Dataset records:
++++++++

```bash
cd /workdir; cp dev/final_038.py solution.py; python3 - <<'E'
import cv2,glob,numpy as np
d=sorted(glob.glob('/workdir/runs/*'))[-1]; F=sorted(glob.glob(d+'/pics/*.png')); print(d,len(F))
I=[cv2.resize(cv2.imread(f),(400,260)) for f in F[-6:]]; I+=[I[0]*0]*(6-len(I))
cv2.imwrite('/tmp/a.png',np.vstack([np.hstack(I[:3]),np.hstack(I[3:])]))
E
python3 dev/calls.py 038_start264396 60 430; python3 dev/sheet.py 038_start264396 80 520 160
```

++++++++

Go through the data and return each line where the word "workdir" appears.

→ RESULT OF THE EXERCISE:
cd /workdir; cp dev/final_038.py solution.py; python3 - <<'E'
d=sorted(glob.glob('/workdir/runs/*'))[-1]; F=sorted(glob.glob(d+'/pics/*.png')); print(d,len(F))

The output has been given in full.